虞幸從善如流:「行啊,我像那種會演你的人嗎?」

趙一酒:您猜怎麼著,特別像!

這麼一想,趙一酒周身的氣壓都低了,冷得凍人。

「所以,我來總結一下這場測試的要點。」看出來趙一酒不信,為了展示自己的嚴肅認真,虞幸立刻沉了嗓音,乍一聽還真像那種不拖泥帶水的嚴謹會議風格。

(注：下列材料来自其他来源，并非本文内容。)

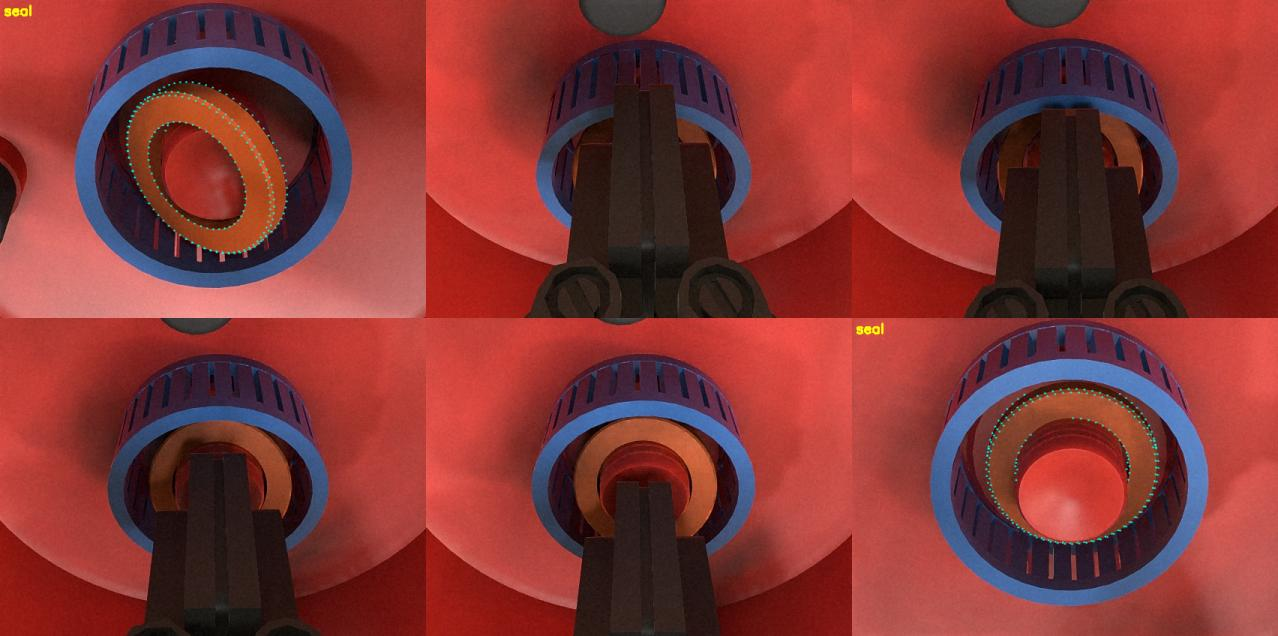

「第一,拿電池會告訴鬼物坐標,但鬼物只能嚇人不能殺人。第二,相機沒電會招鬼,並且是真正的死亡條件。」他想了想,不樂意站著,乾脆往一旁挪了挪,直接坐在了一個廢棄機器的平坦面上,也遠離了冒冷氣的趙一酒,「活下來的方法是隔半個小時找一次電池,雖然會被驚嚇,但性命無憂。」

「沒錯,這是新手測試的難度。」趙一酒點點頭,算是認同了虞幸。

「就這,比我想象中還簡單,無趣。」虞幸說著理了理凌亂的劉海,遺憾地搖了搖頭,隨即在趙一酒戒備地注視下打了個響指,「跟你說個有意思的,我已經找到了提前結束遊戲的方式,可以告訴你,但有個條件。」

「什麼條件?」趙一酒心中一動。